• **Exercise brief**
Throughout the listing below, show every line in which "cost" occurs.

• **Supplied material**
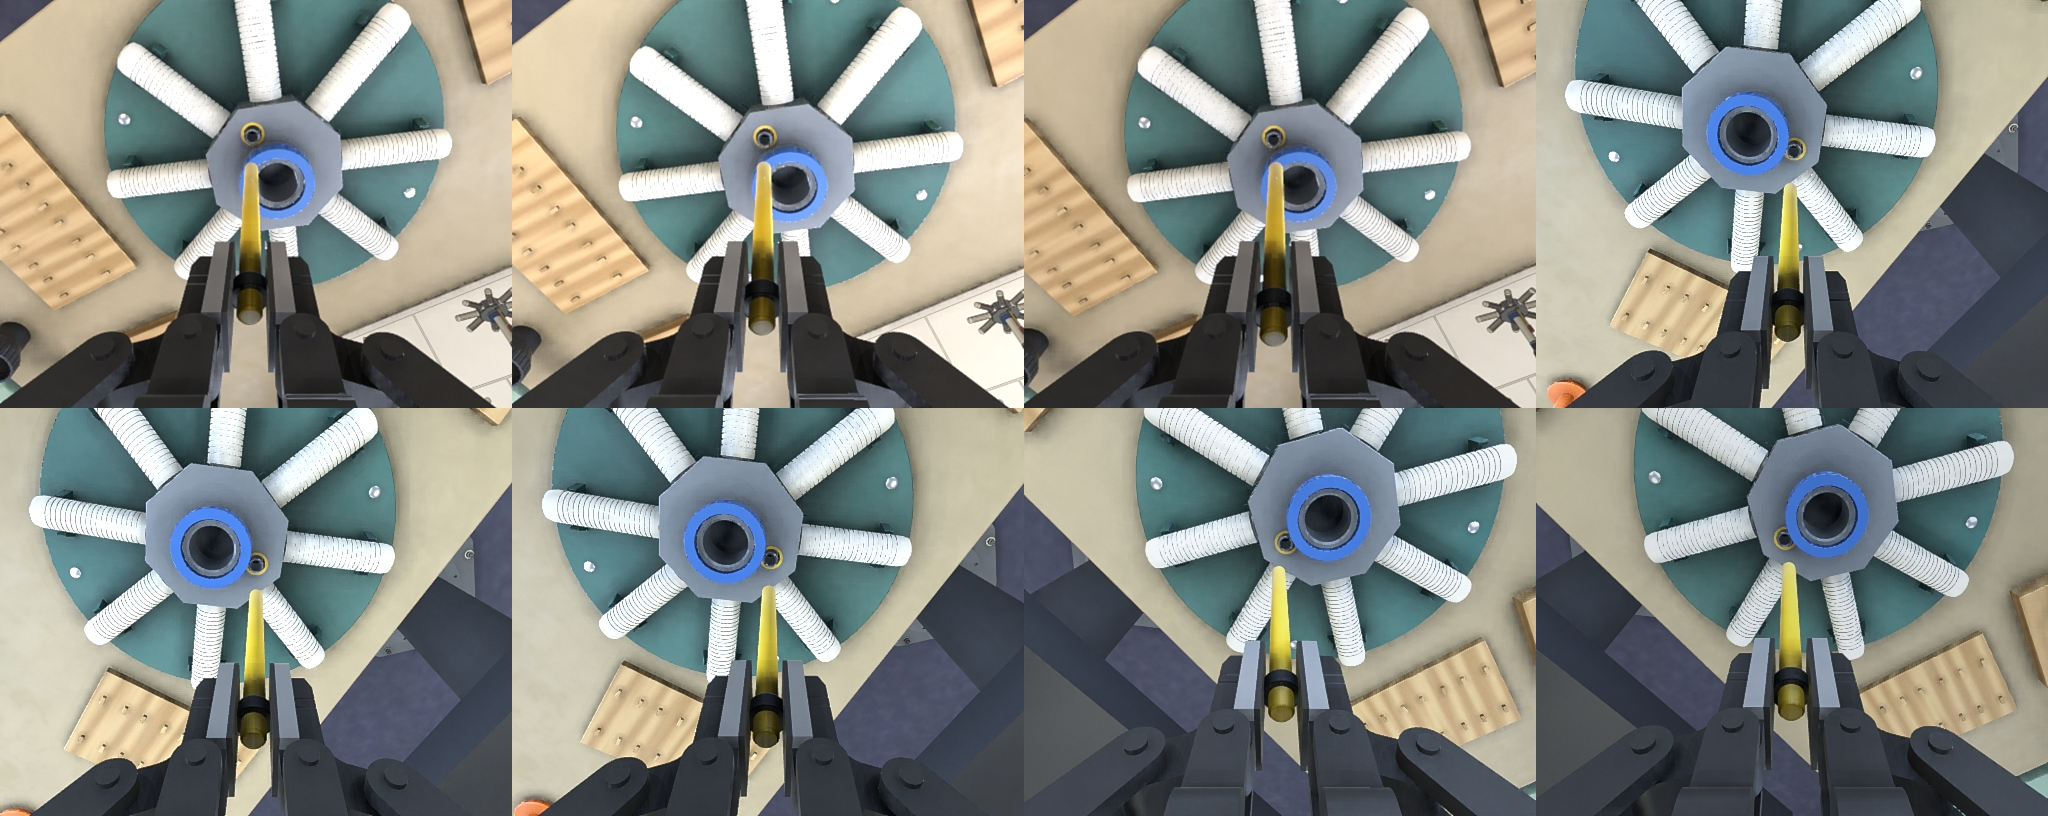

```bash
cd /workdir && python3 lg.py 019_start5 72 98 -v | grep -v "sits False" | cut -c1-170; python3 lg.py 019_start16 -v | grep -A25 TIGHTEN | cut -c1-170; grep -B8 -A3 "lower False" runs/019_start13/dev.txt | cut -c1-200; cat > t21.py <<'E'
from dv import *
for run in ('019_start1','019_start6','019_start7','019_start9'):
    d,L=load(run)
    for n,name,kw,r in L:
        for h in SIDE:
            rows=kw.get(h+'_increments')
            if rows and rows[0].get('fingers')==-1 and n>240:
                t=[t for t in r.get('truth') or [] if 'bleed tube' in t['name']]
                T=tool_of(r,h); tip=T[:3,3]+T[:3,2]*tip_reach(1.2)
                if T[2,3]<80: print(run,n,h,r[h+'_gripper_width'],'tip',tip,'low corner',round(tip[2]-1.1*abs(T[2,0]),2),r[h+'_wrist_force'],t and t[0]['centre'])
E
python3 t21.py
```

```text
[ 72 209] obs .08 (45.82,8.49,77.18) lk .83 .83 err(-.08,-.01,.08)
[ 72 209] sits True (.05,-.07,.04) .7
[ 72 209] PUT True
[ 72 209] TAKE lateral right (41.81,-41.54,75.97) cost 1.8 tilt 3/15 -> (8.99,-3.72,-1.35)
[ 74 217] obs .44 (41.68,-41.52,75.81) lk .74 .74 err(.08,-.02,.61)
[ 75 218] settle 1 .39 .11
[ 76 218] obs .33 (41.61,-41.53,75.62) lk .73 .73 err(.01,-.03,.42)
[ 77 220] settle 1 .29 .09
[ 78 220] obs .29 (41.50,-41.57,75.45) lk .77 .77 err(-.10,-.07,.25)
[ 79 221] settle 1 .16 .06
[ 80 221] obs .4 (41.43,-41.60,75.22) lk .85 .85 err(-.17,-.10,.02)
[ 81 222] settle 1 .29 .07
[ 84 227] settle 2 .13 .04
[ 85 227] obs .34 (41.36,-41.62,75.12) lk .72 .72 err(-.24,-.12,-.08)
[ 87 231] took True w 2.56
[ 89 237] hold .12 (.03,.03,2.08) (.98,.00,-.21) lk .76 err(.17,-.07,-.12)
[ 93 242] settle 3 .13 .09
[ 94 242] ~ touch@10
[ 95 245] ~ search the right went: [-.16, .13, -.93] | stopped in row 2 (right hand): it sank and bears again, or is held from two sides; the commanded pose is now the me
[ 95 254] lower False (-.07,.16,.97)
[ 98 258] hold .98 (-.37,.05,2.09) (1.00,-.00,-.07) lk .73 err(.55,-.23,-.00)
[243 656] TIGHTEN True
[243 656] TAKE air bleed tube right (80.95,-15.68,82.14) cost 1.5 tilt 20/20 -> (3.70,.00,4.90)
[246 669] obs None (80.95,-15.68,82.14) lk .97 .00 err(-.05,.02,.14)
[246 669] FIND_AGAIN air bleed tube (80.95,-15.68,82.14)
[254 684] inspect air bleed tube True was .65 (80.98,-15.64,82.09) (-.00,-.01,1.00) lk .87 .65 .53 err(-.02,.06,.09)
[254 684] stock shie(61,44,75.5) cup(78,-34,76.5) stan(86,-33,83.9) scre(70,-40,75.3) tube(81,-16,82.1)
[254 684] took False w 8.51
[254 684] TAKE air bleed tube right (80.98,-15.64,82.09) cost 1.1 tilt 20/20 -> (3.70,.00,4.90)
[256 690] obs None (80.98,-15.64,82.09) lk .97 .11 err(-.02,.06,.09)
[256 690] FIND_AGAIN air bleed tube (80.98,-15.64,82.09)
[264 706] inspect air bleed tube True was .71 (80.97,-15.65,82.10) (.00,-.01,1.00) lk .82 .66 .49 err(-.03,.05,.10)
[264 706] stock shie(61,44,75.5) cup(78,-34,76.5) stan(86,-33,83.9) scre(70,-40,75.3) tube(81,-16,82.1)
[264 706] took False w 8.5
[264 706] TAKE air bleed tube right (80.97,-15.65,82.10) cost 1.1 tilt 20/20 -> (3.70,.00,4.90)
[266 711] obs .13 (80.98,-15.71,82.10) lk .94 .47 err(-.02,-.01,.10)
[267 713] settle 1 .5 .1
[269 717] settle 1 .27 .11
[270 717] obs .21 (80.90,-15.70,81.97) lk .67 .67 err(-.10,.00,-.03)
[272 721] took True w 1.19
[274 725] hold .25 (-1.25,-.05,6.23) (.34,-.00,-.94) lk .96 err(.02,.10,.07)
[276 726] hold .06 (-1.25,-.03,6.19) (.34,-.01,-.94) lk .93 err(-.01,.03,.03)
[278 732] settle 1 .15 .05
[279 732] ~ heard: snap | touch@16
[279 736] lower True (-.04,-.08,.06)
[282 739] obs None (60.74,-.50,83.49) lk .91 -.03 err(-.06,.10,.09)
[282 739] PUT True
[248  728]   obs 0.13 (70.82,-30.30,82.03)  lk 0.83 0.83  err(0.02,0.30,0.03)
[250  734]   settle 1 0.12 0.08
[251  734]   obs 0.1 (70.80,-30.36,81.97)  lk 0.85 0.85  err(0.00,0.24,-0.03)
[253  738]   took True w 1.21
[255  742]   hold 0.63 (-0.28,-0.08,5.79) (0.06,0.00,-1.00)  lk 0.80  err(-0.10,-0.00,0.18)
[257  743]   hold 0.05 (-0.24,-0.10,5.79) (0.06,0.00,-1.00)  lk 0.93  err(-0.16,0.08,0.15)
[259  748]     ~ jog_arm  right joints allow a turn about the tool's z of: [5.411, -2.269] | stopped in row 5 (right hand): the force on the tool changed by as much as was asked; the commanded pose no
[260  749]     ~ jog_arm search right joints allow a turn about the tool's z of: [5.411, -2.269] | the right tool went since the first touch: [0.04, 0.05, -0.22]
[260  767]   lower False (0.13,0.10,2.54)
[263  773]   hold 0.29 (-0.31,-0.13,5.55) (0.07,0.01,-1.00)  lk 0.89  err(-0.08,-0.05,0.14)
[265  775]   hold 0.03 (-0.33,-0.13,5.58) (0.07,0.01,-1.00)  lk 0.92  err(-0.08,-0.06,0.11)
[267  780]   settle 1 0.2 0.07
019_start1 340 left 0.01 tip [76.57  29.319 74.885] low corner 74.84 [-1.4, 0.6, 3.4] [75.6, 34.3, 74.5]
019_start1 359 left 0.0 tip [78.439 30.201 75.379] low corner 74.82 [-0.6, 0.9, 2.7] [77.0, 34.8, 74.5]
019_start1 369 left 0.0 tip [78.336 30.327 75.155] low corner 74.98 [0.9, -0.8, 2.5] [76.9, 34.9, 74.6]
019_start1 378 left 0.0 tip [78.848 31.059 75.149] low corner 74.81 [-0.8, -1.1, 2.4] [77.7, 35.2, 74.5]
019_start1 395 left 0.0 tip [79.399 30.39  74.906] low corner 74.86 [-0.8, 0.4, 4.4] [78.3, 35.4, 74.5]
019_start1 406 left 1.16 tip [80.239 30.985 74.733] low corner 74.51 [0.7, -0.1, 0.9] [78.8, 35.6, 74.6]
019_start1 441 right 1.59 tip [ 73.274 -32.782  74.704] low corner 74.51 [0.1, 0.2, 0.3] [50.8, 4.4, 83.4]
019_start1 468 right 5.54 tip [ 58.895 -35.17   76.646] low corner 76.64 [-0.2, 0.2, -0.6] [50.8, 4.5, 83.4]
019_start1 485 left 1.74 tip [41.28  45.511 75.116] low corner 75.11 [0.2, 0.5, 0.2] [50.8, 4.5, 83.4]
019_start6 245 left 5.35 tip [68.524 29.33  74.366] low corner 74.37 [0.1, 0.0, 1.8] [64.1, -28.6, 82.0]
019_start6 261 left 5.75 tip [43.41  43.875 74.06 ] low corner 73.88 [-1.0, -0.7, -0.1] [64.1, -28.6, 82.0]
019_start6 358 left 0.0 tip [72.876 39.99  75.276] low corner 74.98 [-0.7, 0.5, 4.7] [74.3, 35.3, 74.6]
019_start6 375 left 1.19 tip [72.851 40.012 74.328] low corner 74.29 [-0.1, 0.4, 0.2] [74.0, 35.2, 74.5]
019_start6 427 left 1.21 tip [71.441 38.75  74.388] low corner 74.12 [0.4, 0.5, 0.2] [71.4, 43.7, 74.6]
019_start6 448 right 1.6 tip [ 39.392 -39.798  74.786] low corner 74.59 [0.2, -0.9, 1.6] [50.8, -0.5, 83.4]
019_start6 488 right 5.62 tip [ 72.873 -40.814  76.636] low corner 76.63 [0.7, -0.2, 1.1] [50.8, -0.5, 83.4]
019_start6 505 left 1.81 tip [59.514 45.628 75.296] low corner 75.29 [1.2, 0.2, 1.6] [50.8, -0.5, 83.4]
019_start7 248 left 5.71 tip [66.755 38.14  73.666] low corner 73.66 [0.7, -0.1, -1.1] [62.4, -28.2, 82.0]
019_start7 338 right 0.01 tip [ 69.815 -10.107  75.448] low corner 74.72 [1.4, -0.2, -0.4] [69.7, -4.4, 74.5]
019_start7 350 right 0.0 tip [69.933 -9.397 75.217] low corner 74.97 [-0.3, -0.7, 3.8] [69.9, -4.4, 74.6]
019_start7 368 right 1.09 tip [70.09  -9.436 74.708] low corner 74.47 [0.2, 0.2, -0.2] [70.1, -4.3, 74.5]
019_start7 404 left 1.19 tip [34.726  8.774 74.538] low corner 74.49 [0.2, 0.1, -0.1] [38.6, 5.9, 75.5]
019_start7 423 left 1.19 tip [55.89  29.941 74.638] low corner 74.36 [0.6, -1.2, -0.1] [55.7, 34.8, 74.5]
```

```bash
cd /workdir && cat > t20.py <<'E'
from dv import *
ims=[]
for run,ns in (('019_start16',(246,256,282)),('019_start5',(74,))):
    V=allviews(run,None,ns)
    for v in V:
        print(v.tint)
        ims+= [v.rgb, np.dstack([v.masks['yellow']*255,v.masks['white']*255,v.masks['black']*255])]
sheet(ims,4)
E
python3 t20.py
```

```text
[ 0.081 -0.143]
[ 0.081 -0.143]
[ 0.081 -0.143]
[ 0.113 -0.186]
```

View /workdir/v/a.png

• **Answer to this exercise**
[ 72 209] TAKE lateral right (41.81,-41.54,75.97) cost 1.8 tilt 3/15 -> (8.99,-3.72,-1.35)
[243 656] TAKE air bleed tube right (80.95,-15.68,82.14) cost 1.5 tilt 20/20 -> (3.70,.00,4.90)
[254 684] TAKE air bleed tube right (80.98,-15.64,82.09) cost 1.1 tilt 20/20 -> (3.70,.00,4.90)
[264 706] TAKE air bleed tube right (80.97,-15.65,82.10) cost 1.1 tilt 20/20 -> (3.70,.00,4.90)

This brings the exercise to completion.